And, of course, there’s Crisfield. With an annual budget of just $4 million, the town of 2,500 residents can’t afford to fight sea level rise without financial help from beyond its borders, Taylor said.

“We’re pretty much devastated,” she added. “Without this, we know that we will be in a really bad position to protect our citizens, protect our property, protect our community and really protect our way of life.”

Wasteful?

The FEMA announcement described the program as “more concerned with political agendas than helping Americans affected by natural disasters.” Many experts contend the opposite is true.

Recent studies suggest that investments in flood hazard mitigation yield a return of up to $8 in benefits for every $1 spent, according to the Association of State Floodplain Managers. Chad Berginnis, the association’s executive director, acknowledged that the BRIC program had flaws, but said it was making important strides in warding off disasters.

“I don’t [doubt that we] have debt issues in this country, but I take very strong exception to the FEMA press release that characterizes this program as wasteful and ineffective,” he said. “Those are just flat-out lies.”

Berginnis said he largely agreed with the findings of a recent Republican-led task force’s report, which called for reforming the BRIC program. The 61-page report offered a broad range of recommendations to improve the nation’s overall disaster response and preparedness efforts.

Among them: creating a pathway for smaller communities to obtain BRIC grants, so they don’t have to compete against “coastal elites” who have access to caravans of consultants and grant writers. During the 2023 grant year alone, about 75% of the program’s funding benefitted such “high capacity” applicants, according to the report.

But the report was notable also for what it didn’t say, Berginnis pointed out. It didn’t say anything about getting rid of BRIC.

‘The water doesn’t care’

The BRIC program was established by Congress through the Disaster Recovery Reform Act of 2018, which Trump signed into law in October of that year. Beginning in 2020, applicants could receive up to $50 million for projects designed to help communities reduce their exposure to catastrophes.

Such “pre-disaster” funding, backers say, is necessary now more than ever with climate change exacerbating a variety of threats and driving up the costs of “post-disaster” spending.

The abrupt cancellation of the program has drawn strong criticism, especially from Democratic lawmakers.

“When we talk about government cuts to environmental programs, I will caution that rising seas don’t care who is in the White House,” said Rep.
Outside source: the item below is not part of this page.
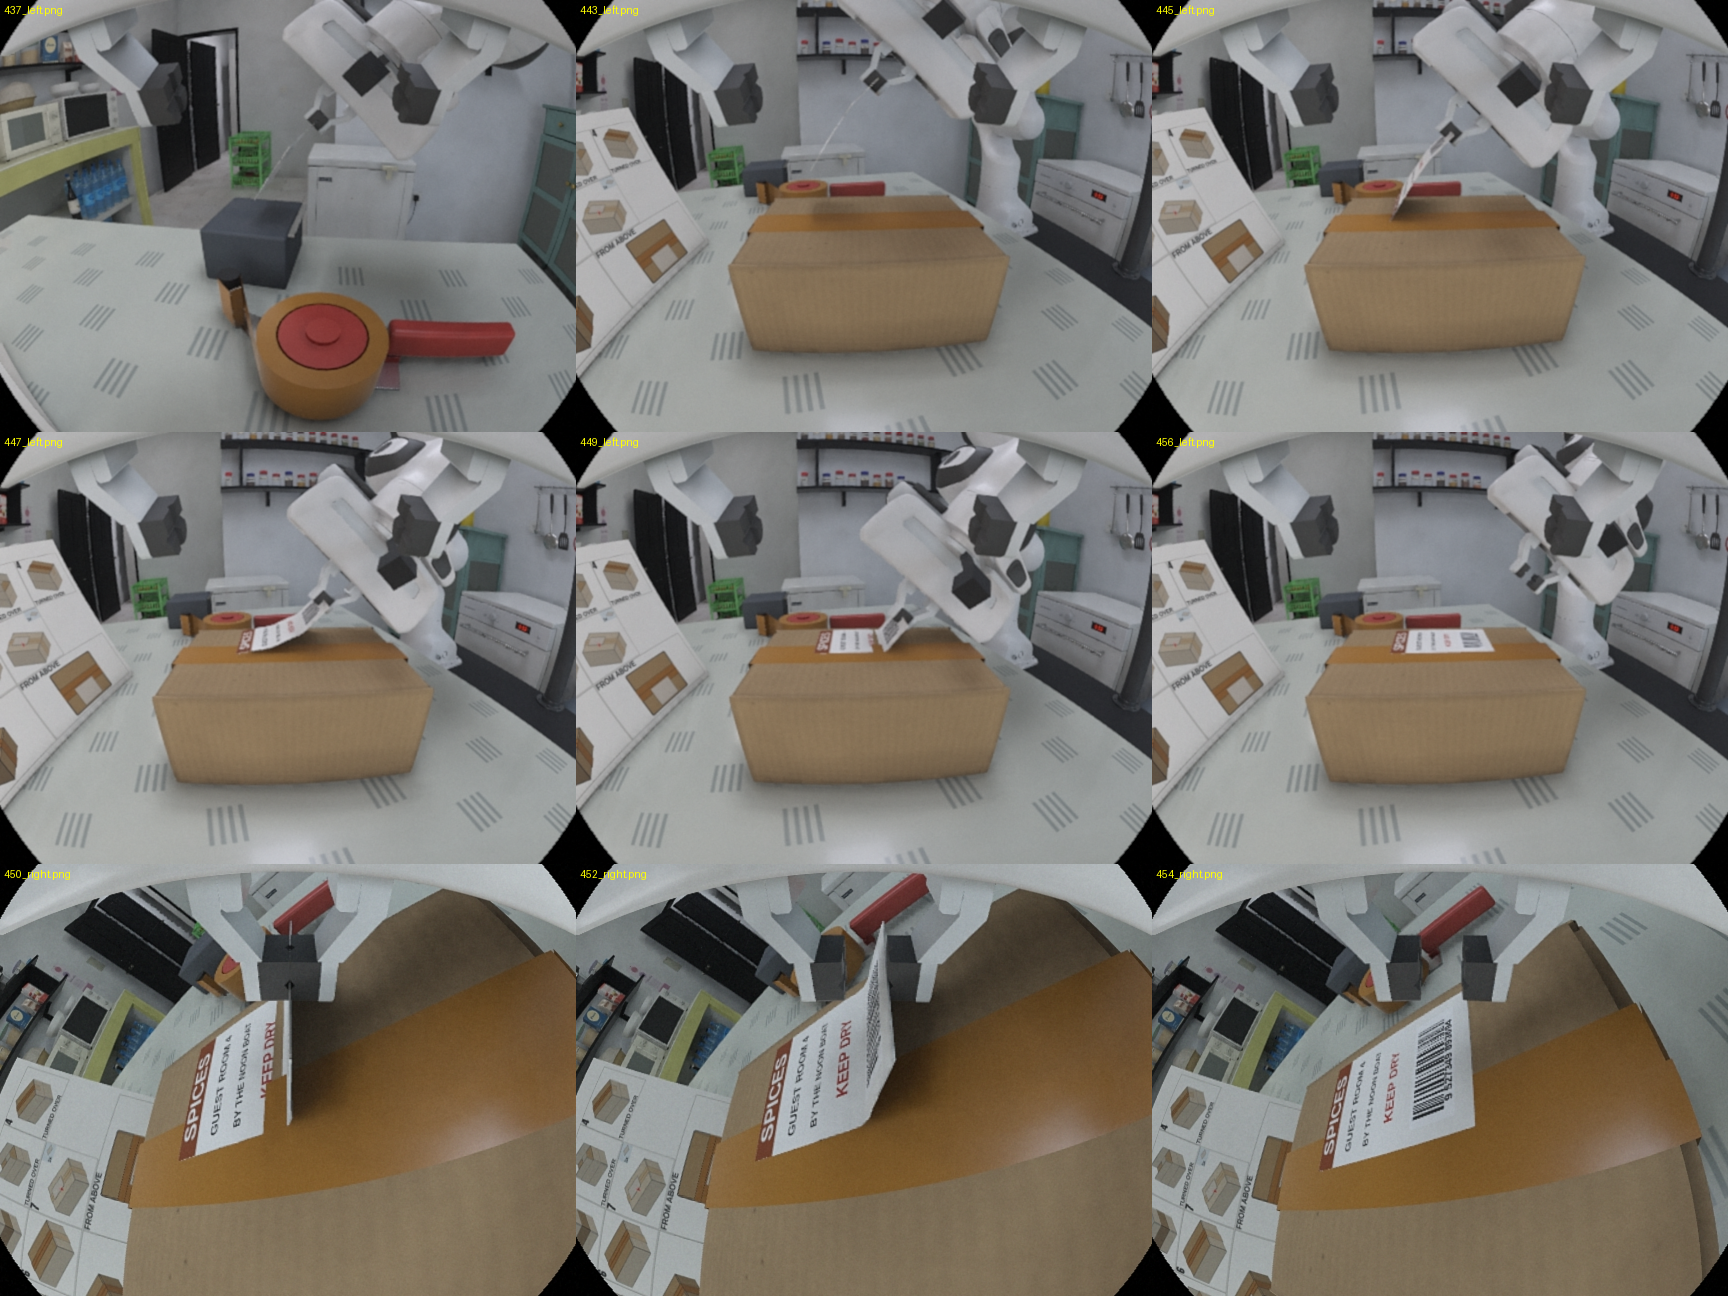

Sarah Elfreth, a Maryland Democrat. “The water doesn’t care how a small town that experiences 90 days of flooding or more a year voted in the last election. Flooding will continue to devastate communities, even if the president does not believe in climate change.”

Some Republicans, while supportive of Trump in general, appeared to be quietly working to get the president to change his mind and restore at least some funding.

“We were made aware of this cancellation in funds and are reaching out to the appropriate federal agencies for a better understanding of this decision,” U.S. Rep. Andy Harris’s office told the Bay Journal in a statement. Harris, Maryland’s only Republican congressman, chairs the conservative House Freedom Caucus, and his district includes Crisfield.

His office noted that Harris had written a letter in support of Crisfield when the community was applying for BRIC funding. Harris remains “supportive of the city’s need to become more safe, resilient and prosperous by reducing the negative impacts of flooding,” according to the statement.

Because of the sluggish manner in which FEMA disburses funding, some of the grants now being cancelled date back to the program’s inaugural year in 2020. In many cases, communities have already expended millions of their own dollars designing, engineering and permitting projects that now may never see the light of day, Berginnis said.

For multiphase projects, FEMA said its regional offices will work with applicants on previously obligated projects to determine what it called the “best path forward,” adding that “this may include ending the project after the completion of Phase 1 or at another appropriate stopping point.”

In the April 16 FEMA memo, the administration also justified BRIC by pointing to its purported failure to produce “concrete results” and the distribution of the “majority of funding … to only a few states.”

Community impacts

From small-town mayors to state emergency management coordinators, officials have reacted to the administration’s action with shock and disbelief.

“I don’t know what facts they are looking at to call this [program] wasteful,” said Maryland Secretary of Emergency Management Russell Strickland. “I know of nothing in Maryland that I would call wasteful.”

His agency estimates that communities across the state stand to lose more than $80 million across 26 applications that were in FEMA’s approval pipeline. The impact remains “undetermined” for $8.7 million that was allocated to 17 projects but hadn’t been spent as of the April 4 announcement.

Meanwhile, 31 Maryland-based applications for the 2024 funding year were dropped. Those $70 million in requests would have included $36 million for the second phase of Crisfield’s flood project and $16 million for a long-planned effort to fight frequent flooding in Cambridge, another Eastern Shore community struggling to transition its economy from seafood to tourism.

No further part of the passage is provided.